Are there any other ways to evaluate how well a subset of attributes still represents the whole data set?
This cost function should do what you want: sum the factor loadings that correspond to the features comprising each subset.
The higher that sum, the greater the share of variability in the response variable that is explained with just those features. If i understand the OP, this cost function is a faithful translation of "represents the whole set quite well" from the OP.
Reducing to code is straightforward:
Calculate the covariance matrix of your dataset (first remove the
column that holds the response variable, i.e., probably the last
one). If your dataset is m x n (columns x rows), then this
covariance matrix will be n x n, with "1"s down the main diagonal.

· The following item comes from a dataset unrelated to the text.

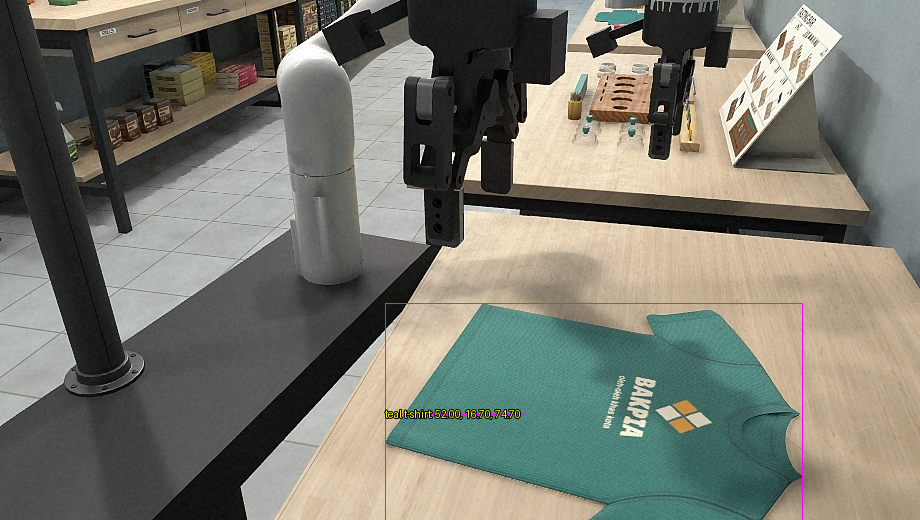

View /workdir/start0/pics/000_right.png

Next, perform an eigenvalue decomposition on this covariance
matrix; this will give you the proportion of the total variability
in the response variable, contributed by that eigenvalue (each
eigenvalue corresponds to a feature, or column). [Note,
singular-value decomposition (SVD) is often used for this step, but
it's unnecessary--an eigenvalue decomposition is much simpler, and
always does the job as long as your matrix is square, which
covariance matrices always are].
Your genetic algorithm will, at each iteration, return a set of
candidate solutions (features subsets, in your case). The next task
in GA, or any combinatorial optimization, is to rank those candiate
solutions by their cost function score. In your case, the cost
function is a simple summation of the eigenvalue proportion for each
feature in that subset. (I guess you would want to scale/normalize
that calculation so that the higher numbers are the least fit
though.)
A sample calculation (using python + NumPy):
>>> # there are many ways to do an eigenvalue decomp, this is just one way
>>> import numpy as NP
>>> import numpy.linalg as LA
>>> # calculate covariance matrix of the data set (leaving out response variable column)
>>> C = NP.corrcoef(d3, rowvar=0)
>>> C.shape
(4, 4)
>>> C
array([[ 1. , -0.11, 0.87, 0.82],
[-0.11, 1. , -0.42, -0.36],
[ 0.87, -0.42, 1. , 0.96],
[ 0.82, -0.36, 0.96, 1. ]])
>>> # now calculate eigenvalues & eivenvectors of the covariance matrix:
>>> eva, evc = LA.eig(C)
>>> # now just get value proprtions of each eigenvalue:
>>> # first, sort the eigenvalues, highest to lowest:
>>> eva1 = NP.sort(eva)[::-1]
>>> # get value proportion of each eigenvalue:
>>> eva2 = NP.cumsum(eva1/NP.sum(eva1)) # "cumsum" is just cumulative sum
>>> title1 = "ev value proportion"
>>> print( "{0}".format("-"*len(title1)) )
-------------------
>>> for row in q :
print("{0:1d} {1:3f} {2:3f}".format(int(row[0]), row[1], row[2]))
ev value proportion
1 2.91 0.727
2 0.92 0.953
3 0.14 0.995
4 0.02 1.000
so it's the third column of values just above (one for each feature) that are summed (selectively, depending on which features are present in a given subset you are evaluating with the cost function).